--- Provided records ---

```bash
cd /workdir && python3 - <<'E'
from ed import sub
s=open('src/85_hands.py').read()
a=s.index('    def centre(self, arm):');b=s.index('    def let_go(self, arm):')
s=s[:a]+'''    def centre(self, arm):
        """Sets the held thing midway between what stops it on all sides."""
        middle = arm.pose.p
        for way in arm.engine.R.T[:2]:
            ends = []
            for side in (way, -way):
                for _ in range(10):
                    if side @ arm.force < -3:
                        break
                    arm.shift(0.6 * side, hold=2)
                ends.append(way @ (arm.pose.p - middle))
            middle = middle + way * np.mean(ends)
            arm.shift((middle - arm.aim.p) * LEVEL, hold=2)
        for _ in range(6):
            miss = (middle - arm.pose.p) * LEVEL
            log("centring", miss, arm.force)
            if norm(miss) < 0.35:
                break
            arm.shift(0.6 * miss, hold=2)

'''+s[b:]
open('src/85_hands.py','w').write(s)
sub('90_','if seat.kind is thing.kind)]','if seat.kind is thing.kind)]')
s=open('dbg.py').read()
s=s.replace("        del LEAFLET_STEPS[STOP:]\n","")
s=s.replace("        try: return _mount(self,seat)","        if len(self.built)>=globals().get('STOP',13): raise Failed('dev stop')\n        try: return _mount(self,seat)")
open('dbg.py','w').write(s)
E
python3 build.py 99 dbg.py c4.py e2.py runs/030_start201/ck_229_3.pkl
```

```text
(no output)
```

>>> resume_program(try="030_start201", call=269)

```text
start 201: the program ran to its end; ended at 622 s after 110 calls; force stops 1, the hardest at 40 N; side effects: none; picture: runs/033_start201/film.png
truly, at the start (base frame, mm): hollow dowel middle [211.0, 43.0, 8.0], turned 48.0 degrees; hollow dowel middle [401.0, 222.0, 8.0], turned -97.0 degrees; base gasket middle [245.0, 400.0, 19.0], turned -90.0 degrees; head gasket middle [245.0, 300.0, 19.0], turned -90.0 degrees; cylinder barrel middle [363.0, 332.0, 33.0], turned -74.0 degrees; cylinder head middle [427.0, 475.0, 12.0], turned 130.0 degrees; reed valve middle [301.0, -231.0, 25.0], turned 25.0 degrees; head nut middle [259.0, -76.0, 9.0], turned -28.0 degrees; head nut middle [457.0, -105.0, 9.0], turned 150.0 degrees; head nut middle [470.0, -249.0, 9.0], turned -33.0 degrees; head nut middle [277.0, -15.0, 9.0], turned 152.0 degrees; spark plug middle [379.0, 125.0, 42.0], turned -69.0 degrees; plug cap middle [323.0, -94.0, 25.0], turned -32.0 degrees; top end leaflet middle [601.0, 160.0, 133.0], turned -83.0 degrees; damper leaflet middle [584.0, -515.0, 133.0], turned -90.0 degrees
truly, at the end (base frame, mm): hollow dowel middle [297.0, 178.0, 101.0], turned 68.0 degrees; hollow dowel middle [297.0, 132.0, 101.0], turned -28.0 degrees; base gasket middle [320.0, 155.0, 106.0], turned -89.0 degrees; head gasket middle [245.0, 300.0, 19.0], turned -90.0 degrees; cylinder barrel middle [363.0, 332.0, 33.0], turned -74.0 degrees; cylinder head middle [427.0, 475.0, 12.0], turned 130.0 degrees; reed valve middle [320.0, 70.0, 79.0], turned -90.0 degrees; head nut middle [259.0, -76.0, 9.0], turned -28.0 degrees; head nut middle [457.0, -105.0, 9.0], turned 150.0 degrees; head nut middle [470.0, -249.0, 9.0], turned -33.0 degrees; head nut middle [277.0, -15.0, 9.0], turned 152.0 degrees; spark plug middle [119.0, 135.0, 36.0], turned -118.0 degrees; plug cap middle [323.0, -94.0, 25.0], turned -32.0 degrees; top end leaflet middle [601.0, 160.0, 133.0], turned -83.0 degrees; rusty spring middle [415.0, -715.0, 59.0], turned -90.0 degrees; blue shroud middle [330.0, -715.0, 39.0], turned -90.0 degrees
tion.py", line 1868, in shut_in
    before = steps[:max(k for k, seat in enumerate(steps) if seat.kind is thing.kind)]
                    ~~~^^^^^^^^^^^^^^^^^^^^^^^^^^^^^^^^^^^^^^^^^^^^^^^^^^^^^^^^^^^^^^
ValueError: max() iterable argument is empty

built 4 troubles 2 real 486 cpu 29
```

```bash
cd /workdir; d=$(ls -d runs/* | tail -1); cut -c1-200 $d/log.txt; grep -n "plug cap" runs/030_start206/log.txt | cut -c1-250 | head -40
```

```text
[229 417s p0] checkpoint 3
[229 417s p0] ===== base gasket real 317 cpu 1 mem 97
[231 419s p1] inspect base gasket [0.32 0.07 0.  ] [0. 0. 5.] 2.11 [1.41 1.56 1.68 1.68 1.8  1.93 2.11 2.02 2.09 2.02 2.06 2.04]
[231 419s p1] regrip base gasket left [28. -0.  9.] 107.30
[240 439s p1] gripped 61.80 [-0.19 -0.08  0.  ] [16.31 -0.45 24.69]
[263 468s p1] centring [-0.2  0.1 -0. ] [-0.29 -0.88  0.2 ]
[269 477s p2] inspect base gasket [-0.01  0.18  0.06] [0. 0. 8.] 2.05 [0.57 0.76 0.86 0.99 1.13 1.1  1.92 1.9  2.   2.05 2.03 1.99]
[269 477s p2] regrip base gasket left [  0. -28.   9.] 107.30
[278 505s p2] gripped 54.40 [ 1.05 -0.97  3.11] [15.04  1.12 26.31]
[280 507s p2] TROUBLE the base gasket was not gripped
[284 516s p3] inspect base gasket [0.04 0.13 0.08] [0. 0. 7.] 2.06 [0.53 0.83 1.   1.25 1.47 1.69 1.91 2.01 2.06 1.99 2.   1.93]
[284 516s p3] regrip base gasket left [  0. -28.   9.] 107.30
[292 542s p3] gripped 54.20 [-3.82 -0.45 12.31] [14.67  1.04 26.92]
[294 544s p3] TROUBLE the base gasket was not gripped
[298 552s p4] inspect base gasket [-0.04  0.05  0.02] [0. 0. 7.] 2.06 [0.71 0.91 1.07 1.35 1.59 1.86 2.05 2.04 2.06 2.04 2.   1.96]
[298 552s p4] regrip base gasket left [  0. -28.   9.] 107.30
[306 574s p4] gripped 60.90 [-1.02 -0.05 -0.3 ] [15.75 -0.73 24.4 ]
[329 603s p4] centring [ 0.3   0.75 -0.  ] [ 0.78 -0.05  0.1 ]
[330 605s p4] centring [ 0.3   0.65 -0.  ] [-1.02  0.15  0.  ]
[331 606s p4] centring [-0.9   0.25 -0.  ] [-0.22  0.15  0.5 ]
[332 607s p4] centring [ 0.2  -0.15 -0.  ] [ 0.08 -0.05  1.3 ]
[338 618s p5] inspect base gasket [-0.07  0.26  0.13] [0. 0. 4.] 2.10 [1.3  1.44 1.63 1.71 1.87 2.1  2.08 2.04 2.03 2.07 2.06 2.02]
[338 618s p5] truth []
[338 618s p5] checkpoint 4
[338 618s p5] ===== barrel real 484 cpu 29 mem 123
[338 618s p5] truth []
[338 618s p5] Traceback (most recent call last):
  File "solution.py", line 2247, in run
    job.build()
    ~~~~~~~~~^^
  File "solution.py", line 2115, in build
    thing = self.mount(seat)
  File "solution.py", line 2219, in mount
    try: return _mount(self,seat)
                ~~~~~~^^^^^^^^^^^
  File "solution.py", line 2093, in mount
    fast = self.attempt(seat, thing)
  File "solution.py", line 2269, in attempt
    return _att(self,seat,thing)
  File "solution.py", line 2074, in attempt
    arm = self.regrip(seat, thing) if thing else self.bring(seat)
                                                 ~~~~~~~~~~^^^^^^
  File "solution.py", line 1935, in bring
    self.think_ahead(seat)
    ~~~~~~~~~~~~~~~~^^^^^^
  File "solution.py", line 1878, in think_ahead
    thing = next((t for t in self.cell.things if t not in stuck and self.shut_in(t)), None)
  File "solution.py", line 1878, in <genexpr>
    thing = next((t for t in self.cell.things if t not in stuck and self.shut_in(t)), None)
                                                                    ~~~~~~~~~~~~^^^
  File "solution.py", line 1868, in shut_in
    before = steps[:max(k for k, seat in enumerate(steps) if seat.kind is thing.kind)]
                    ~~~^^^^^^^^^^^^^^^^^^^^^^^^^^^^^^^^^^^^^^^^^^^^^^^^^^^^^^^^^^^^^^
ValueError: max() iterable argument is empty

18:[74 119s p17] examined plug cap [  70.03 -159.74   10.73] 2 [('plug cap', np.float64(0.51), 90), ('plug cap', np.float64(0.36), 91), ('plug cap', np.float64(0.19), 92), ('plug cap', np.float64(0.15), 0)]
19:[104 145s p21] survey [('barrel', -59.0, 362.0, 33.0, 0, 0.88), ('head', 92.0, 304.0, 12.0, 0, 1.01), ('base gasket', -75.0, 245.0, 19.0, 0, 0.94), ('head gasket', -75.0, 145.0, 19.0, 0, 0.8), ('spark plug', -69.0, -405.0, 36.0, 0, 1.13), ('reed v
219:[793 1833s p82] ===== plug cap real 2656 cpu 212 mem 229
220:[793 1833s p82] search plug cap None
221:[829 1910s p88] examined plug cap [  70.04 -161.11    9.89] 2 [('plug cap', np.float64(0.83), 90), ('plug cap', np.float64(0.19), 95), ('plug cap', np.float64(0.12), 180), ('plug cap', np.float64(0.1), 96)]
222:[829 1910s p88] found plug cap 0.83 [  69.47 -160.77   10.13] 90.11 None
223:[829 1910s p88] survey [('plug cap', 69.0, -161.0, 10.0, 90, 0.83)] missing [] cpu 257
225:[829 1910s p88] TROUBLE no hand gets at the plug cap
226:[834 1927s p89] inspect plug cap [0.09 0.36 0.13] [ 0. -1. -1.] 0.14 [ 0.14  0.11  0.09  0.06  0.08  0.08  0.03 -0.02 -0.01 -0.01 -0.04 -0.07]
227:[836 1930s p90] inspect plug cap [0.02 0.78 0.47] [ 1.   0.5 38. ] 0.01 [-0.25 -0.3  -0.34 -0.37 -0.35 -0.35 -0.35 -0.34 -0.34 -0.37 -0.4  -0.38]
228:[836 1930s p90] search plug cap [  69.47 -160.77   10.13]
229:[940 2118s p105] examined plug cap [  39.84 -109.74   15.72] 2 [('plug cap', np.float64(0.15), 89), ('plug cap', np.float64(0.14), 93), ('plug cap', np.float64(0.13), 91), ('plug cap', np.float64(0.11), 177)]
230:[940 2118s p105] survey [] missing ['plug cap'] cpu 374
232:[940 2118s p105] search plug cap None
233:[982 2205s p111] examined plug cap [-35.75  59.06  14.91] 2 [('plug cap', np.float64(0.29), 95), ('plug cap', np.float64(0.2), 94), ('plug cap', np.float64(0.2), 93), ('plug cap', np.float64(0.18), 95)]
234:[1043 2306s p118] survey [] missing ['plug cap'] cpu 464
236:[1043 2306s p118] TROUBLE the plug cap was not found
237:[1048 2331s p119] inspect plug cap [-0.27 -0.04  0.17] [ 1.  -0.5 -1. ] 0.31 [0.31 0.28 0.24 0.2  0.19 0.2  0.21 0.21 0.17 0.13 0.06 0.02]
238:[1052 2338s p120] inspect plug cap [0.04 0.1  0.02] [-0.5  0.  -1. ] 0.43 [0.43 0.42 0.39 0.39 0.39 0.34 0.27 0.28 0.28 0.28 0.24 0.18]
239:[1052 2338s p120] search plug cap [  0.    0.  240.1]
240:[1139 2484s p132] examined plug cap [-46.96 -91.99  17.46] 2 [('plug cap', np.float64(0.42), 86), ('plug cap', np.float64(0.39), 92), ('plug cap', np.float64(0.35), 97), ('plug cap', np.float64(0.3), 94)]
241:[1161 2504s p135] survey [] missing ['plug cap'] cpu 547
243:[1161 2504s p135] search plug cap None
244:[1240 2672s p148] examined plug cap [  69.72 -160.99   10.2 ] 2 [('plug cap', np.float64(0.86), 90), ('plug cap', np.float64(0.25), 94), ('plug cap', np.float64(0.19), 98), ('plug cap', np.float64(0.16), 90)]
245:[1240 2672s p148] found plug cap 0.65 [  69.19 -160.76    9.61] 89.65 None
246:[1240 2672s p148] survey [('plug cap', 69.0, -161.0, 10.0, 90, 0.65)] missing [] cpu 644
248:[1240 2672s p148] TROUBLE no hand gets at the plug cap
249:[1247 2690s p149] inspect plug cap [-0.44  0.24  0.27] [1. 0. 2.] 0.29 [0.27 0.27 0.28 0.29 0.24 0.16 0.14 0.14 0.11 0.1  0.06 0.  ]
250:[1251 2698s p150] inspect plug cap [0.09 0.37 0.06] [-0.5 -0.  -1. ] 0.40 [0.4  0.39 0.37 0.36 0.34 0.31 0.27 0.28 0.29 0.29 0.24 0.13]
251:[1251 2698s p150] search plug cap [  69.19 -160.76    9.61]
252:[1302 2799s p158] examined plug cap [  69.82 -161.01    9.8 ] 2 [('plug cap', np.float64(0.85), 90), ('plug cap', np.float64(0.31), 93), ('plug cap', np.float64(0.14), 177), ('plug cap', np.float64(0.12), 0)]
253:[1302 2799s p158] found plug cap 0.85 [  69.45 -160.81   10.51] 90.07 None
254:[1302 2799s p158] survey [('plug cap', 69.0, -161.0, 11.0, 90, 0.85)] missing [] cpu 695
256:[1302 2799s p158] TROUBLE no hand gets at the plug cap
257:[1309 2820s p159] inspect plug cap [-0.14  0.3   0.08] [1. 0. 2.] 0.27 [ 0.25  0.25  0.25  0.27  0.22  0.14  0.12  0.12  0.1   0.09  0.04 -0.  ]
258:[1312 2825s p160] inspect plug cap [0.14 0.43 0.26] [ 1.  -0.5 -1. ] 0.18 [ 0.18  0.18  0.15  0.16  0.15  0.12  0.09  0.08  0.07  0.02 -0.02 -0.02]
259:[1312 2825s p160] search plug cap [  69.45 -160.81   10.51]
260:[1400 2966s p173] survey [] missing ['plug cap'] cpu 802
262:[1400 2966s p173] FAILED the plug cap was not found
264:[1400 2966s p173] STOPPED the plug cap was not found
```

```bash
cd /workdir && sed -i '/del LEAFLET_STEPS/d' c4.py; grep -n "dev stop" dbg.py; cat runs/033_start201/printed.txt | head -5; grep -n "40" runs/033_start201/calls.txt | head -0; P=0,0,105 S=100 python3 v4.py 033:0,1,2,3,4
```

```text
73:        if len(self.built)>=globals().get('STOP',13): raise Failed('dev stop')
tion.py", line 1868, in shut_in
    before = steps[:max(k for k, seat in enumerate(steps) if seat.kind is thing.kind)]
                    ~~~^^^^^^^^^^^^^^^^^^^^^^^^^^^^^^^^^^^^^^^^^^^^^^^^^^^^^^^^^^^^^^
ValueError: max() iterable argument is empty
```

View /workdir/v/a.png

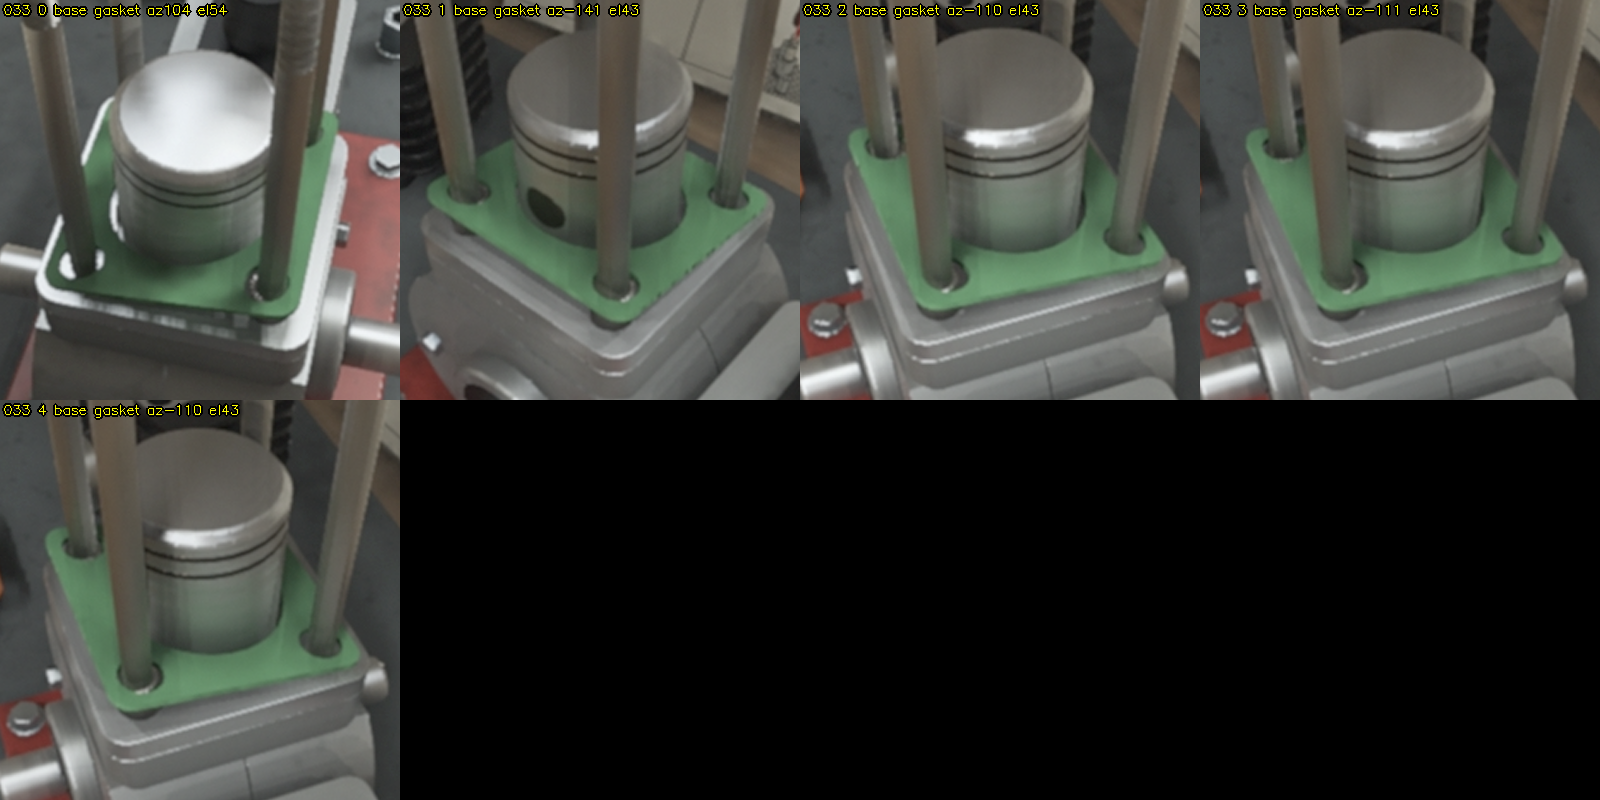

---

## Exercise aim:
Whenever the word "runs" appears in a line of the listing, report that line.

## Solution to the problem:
python3 build.py 99 dbg.py c4.py e2.py runs/030_start201/ck_229_3.pkl
start 201: the program ran to its end; ended at 622 s after 110 calls; force stops 1, the hardest at 40 N; side effects: none; picture: runs/033_start201/film.png
cd /workdir; d=$(ls -d runs/* | tail -1); cut -c1-200 $d/log.txt; grep -n "plug cap" runs/030_start206/log.txt | cut -c1-250 | head -40
cd /workdir && sed -i '/del LEAFLET_STEPS/d' c4.py; grep -n "dev stop" dbg.py; cat runs/033_start201/printed.txt | head -5; grep -n "40" runs/033_start201/calls.txt | head -0; P=0,0,105 S=100 python3 v4.py 033:0,1,2,3,4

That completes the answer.